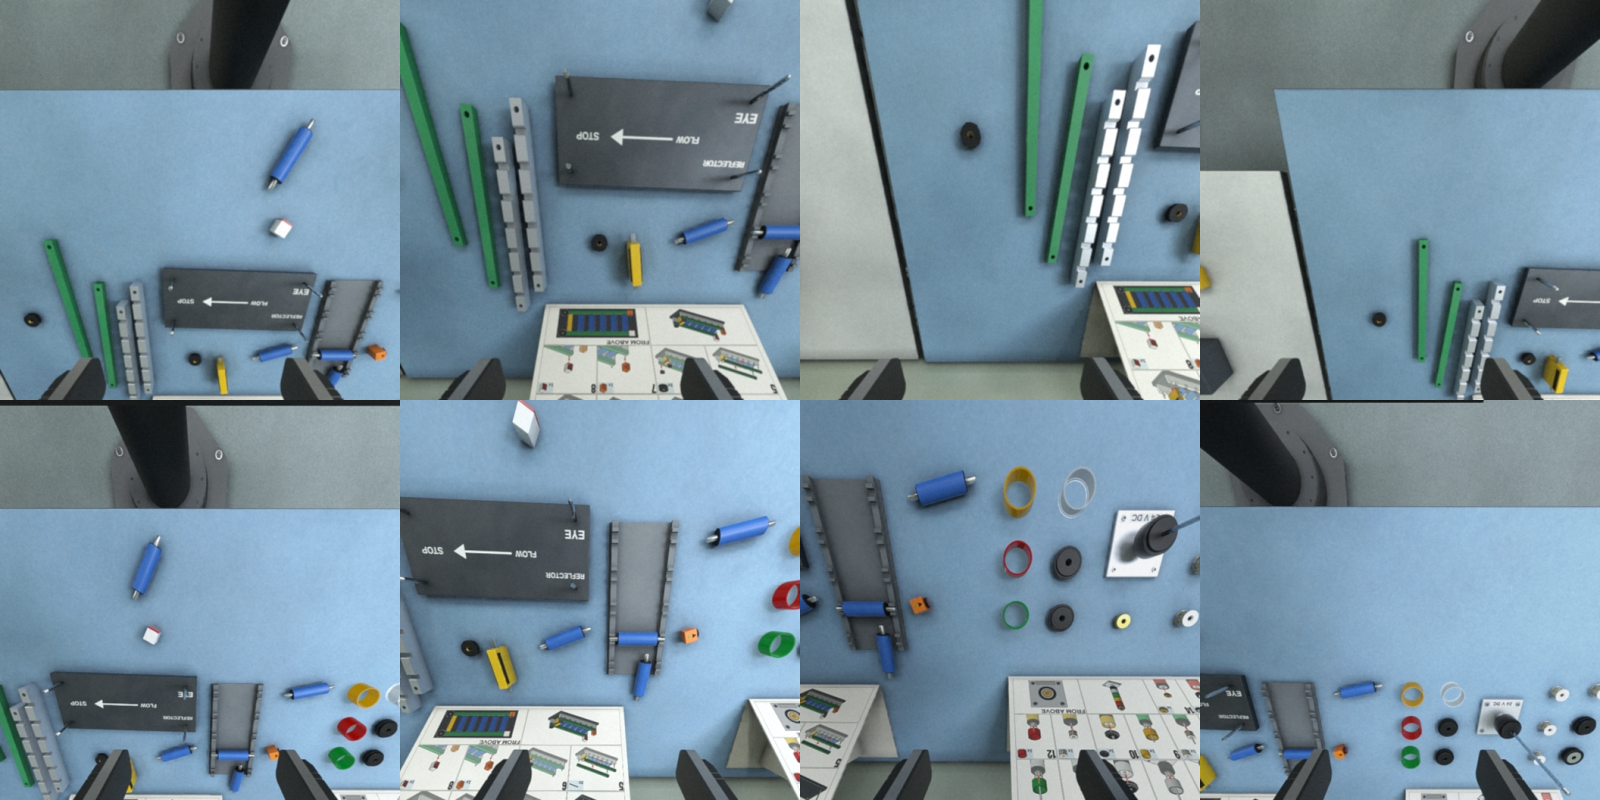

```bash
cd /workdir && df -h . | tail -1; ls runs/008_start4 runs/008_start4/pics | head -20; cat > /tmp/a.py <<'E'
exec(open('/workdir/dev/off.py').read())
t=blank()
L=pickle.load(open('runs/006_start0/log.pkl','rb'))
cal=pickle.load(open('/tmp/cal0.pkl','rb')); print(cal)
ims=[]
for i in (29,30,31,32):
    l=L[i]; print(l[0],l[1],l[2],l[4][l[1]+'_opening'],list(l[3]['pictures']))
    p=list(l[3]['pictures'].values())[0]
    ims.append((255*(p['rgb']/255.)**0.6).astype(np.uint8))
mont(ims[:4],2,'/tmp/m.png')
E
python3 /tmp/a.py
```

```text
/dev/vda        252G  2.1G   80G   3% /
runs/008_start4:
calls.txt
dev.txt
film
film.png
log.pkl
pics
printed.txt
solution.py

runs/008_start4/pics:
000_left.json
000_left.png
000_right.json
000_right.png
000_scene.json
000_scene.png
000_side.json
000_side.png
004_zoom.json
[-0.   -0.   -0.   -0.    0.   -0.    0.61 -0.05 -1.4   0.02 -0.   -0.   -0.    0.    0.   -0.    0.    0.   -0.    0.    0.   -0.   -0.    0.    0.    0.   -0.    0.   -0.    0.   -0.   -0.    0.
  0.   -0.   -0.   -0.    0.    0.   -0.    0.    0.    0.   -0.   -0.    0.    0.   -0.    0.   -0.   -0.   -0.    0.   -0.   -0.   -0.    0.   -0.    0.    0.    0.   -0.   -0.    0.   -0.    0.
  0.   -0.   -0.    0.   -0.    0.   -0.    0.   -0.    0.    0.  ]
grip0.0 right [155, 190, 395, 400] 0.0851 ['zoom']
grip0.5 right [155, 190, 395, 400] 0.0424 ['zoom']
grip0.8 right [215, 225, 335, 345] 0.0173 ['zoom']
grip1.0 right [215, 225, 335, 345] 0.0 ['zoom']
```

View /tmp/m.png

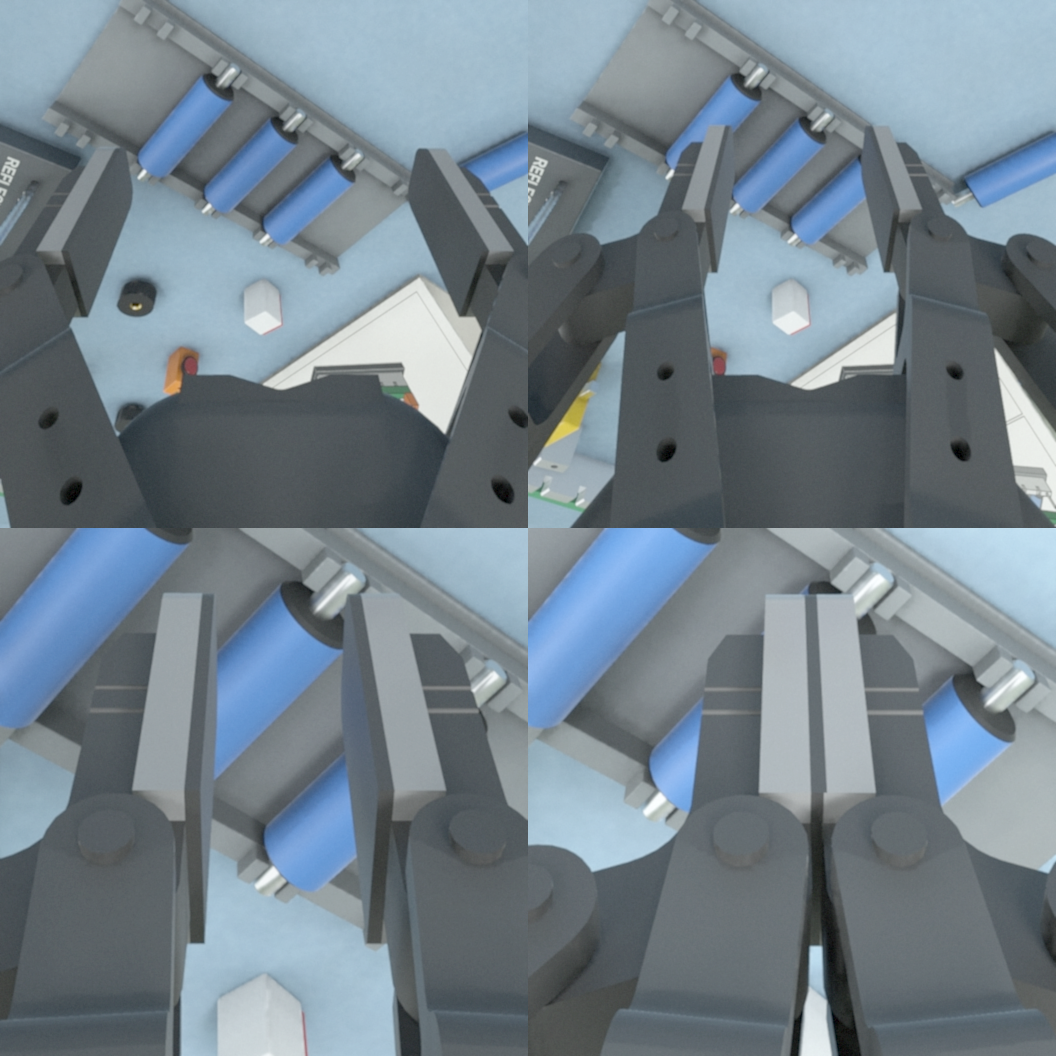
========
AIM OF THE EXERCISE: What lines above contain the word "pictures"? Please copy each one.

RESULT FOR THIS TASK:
    l=L[i]; print(l[0],l[1],l[2],l[4][l[1]+'_opening'],list(l[3]['pictures']))
    p=list(l[3]['pictures'].values())[0]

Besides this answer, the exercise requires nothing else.